25.6.2008 (updated 22.7.2009) - A fellow Audi enthusiast LoCal sent in this contribution and I thought it would be worthwhile to publish here, maybe it can be of use for anyone thinking of some retrofits on the new B8 platform. Thank you, LoCal!

UPDATE 8.4.2009: The article below compares Audi MMI 2G with the Concert/Symphony radios in current A4 B8/A5 cars. In general, it also applies to the Q5. However, Audi is since late 2008 shipping the cars with third generation Audi MMI 3G when the navigation option is selected. MMI 3G is a new version of MMI 2G. For most of this article, you can think of MMI 3G same as MMI 2G.

As MMI 3G is much like MMI 2G in principle, the difference between MMI 3G and Concert/Symphony radios is the same sort as the difference between MMI 2G and the radios was. Most of this article still applies to MMI 3G too. Beware of some differences, though, for example MMI 3G does include memory card slots just like the radios do (which the MMI 2G did not include) - other differences in details are likely to exist as well, but the overall principle remains the same.

MMI, be it 2G or 3G, is a different system than the Concert/Symphony (or Chorus) radios in Audi A4/A5/Q5.

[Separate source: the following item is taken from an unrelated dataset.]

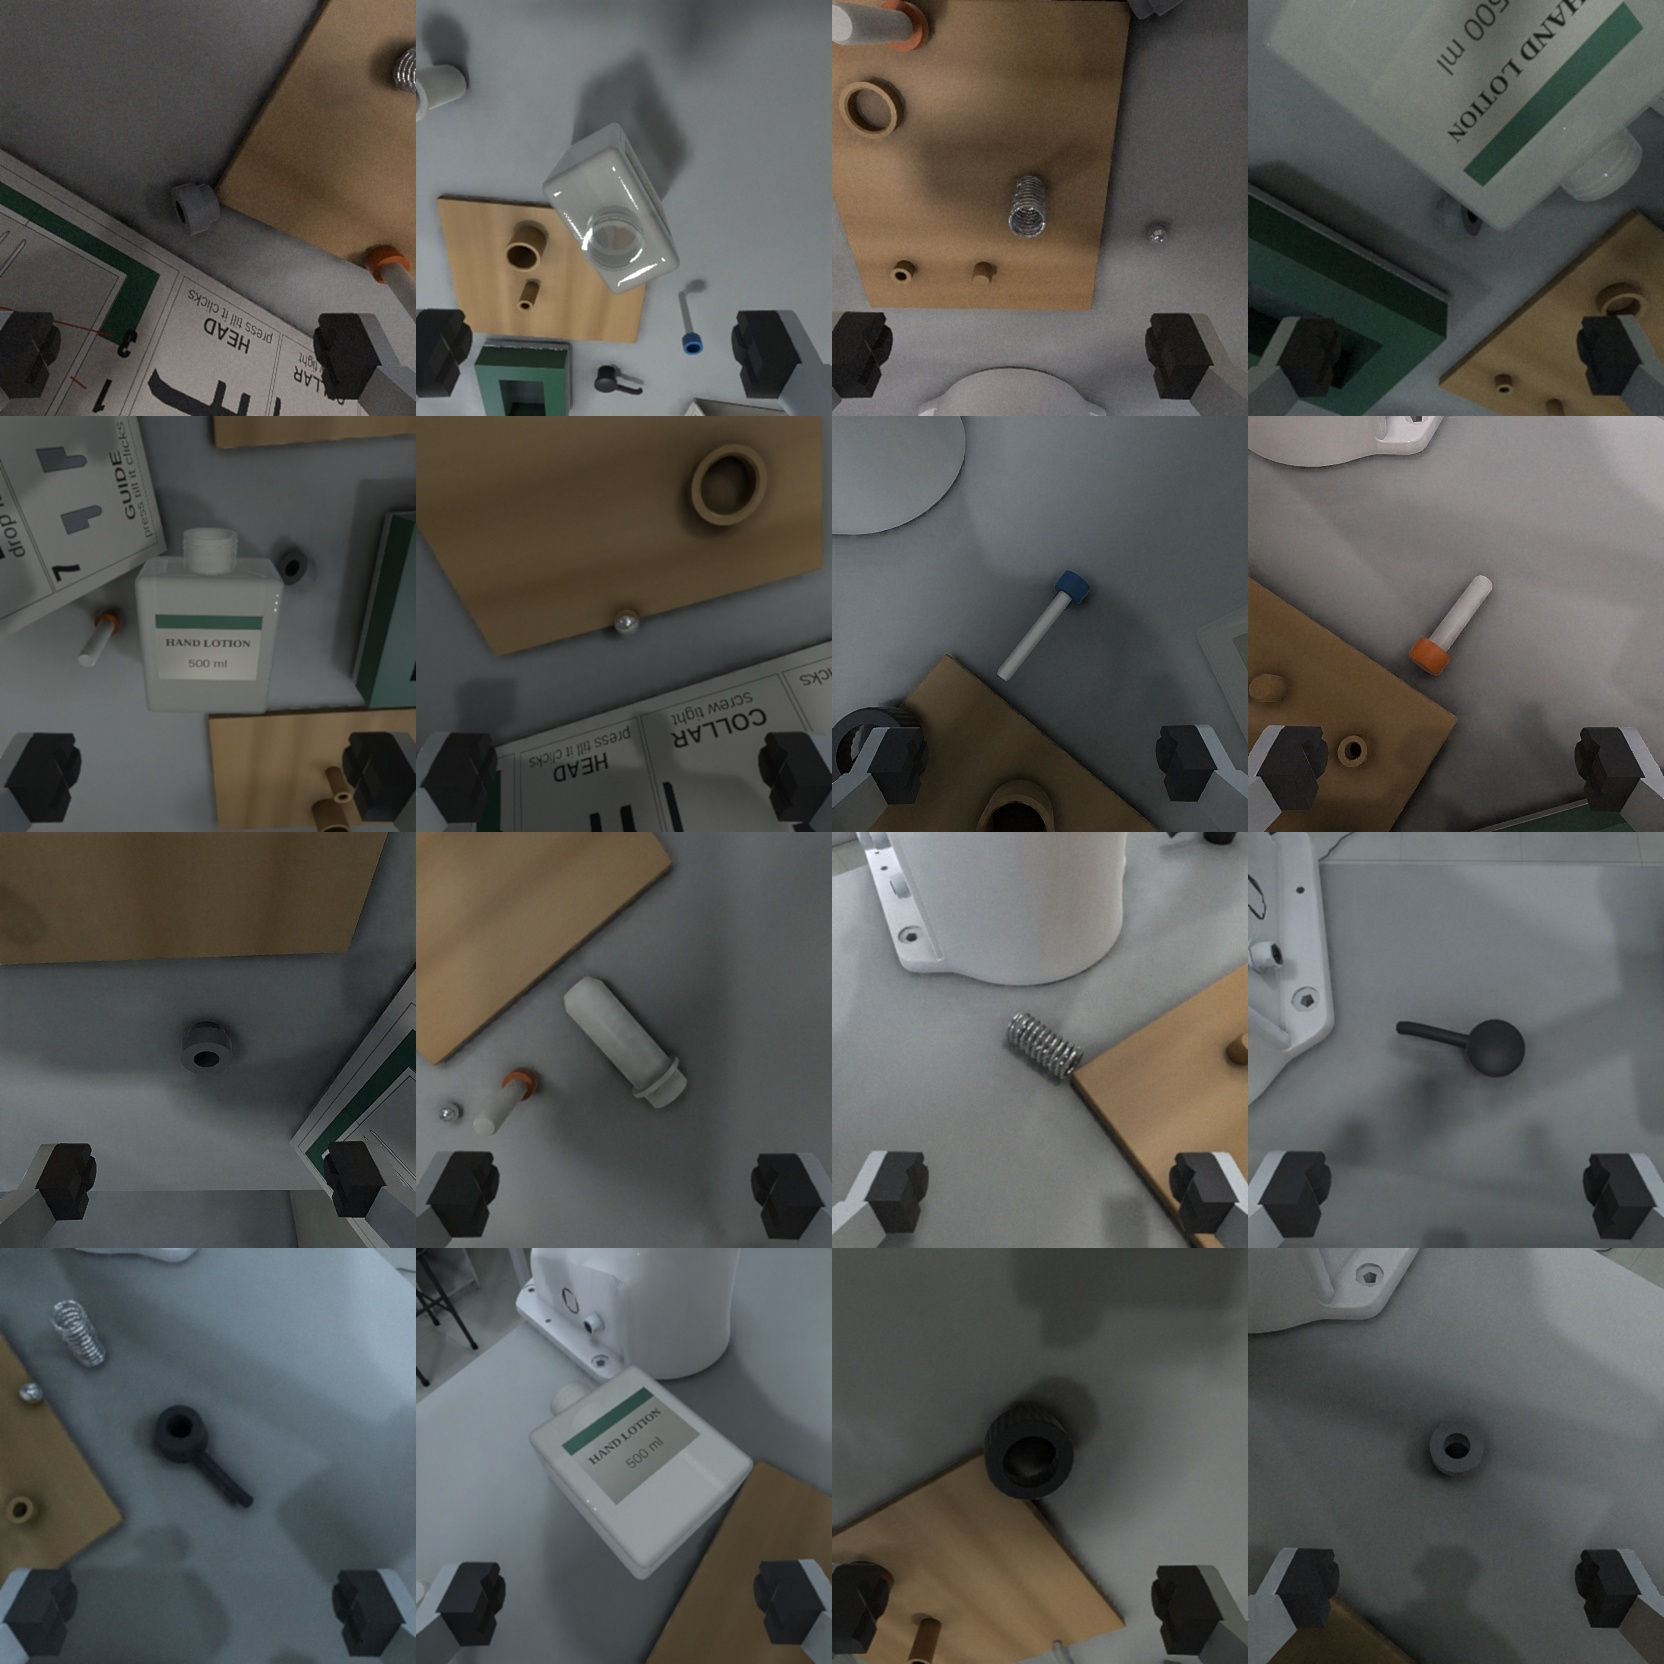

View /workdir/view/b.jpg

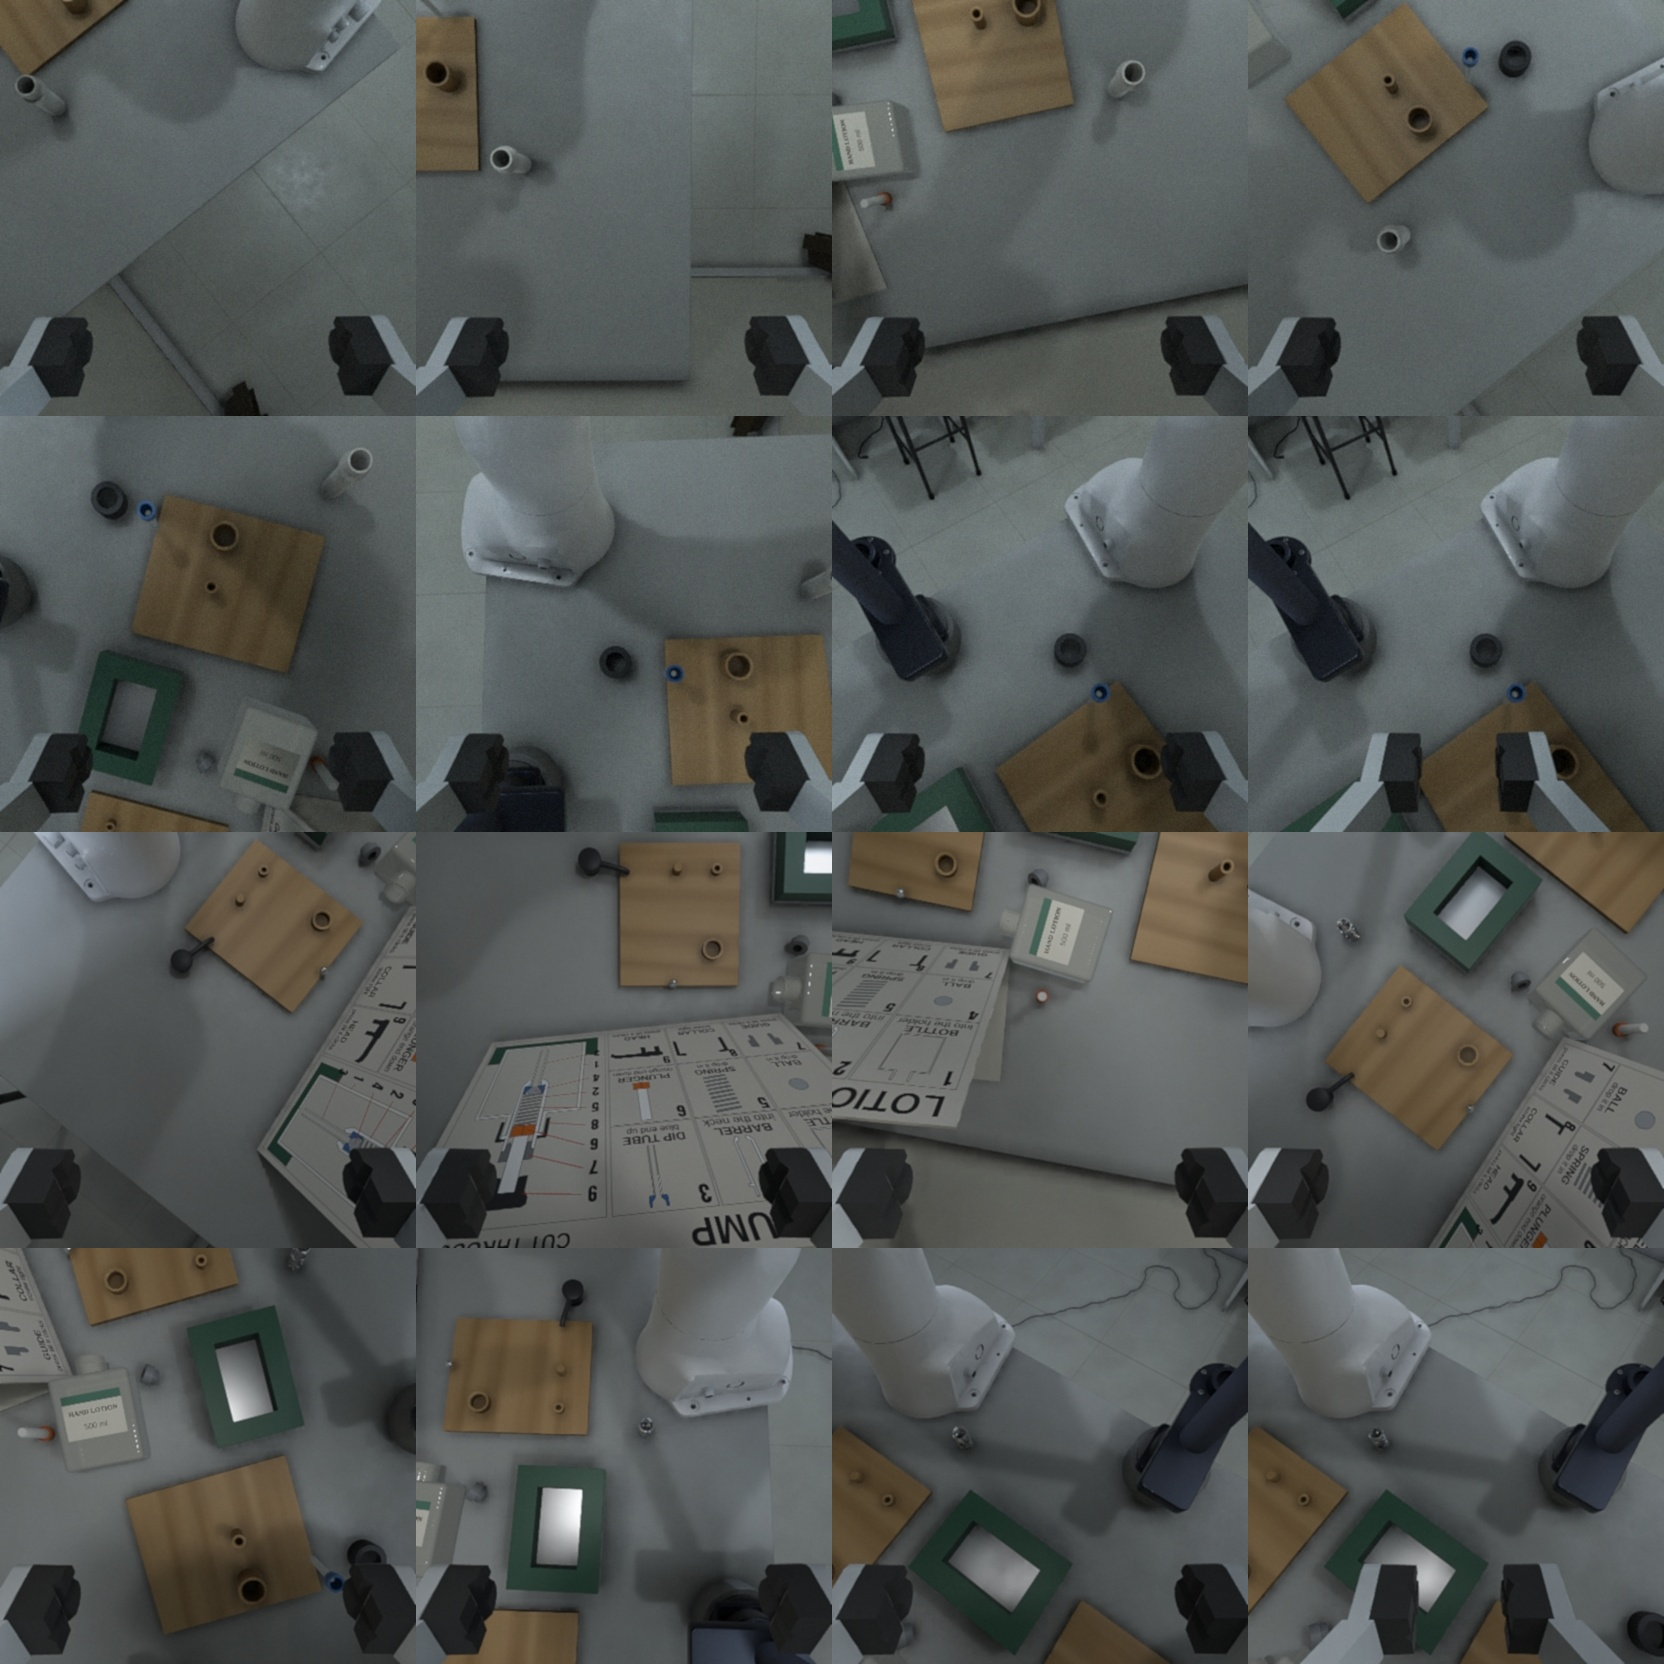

UPDATE 22.7.2009 - For an updated take on the radios and MMI, see also:

Summary of current Audi multimedia systems and history

See also this interesting guide to Audi multimedia systems (pre-MMI 3G):

Audi In Car Entertainment Systems

The New MMI Generation from Audi - Top-Level Multimedia and Communication (links added 25.5.2009)

UPDATE 20.6.2009:

Audi MMI 3G videos:

Audi | MMI Navigation plus Basic Information

Speculation and discussion about next-generations of MMI after 3G:

Audi MMI 4G in the next A8?

25.6.2008: When Audi introduced the latest-generation Audi A4 B8 (8K) in 2007 and the Audi A5 (8T), also based on the B8 platform, a year earlier, it made the MMI control logic standard on these mid-range models. All Audi A4 B8s and A5s (simply referred to as A4/A5 from this point on in this article) feature a screen (colour or monochrome) similar to bigger models A6/A8/Q7 and familiar MMI controls.

Less understood fact is, however, that unlike A6/A8/Q7, where it is a standard feature (although with a few different equipment levels), Audi actually did NOT make the actual, "real" MMI standard on the A4/A5. There are actually two entirely different technologies available for the A4/A5 media experience: on one hand the Concert/Symphony (and Chorus on some markets) radios which do not feature actual MMI (just a look-a-like, a pseudo-MMI if you will), and on the other, the navigation system(s) which do feature the actual MMI. This article is here to explain what the difference is and what this means for the car buyer/owner.

A bit of history first: Audi introduced its BMW iDrive like (although far superior) MMI, short for Multi-Media Interface, in the current generation Audi A8 back in 2003. For the user it featured a new user-interface complete with a full-colour screen and a rotating knob as well as a number of other control buttons in the center console below the gear lever that controlled the radio, CD, phone, navigation and car settings.

Beneath the surface, MMI in A8 introduced the standard MOST (Media Oriented Systems Transport) bus to an Audi, a superior data transport compared to the older CAN bus (which is still used for other functions in the car even with MOST). The MOST bus is a fiber-optic cabling loop going from one component to another inside the car. The whole MMI setup is decentralized - instead of an old-style everything in one radio/navigation box in the center console, MOST allows separation of components because it can transfer data, including fully digital audio data, digitally and faster than the older technologies would allow.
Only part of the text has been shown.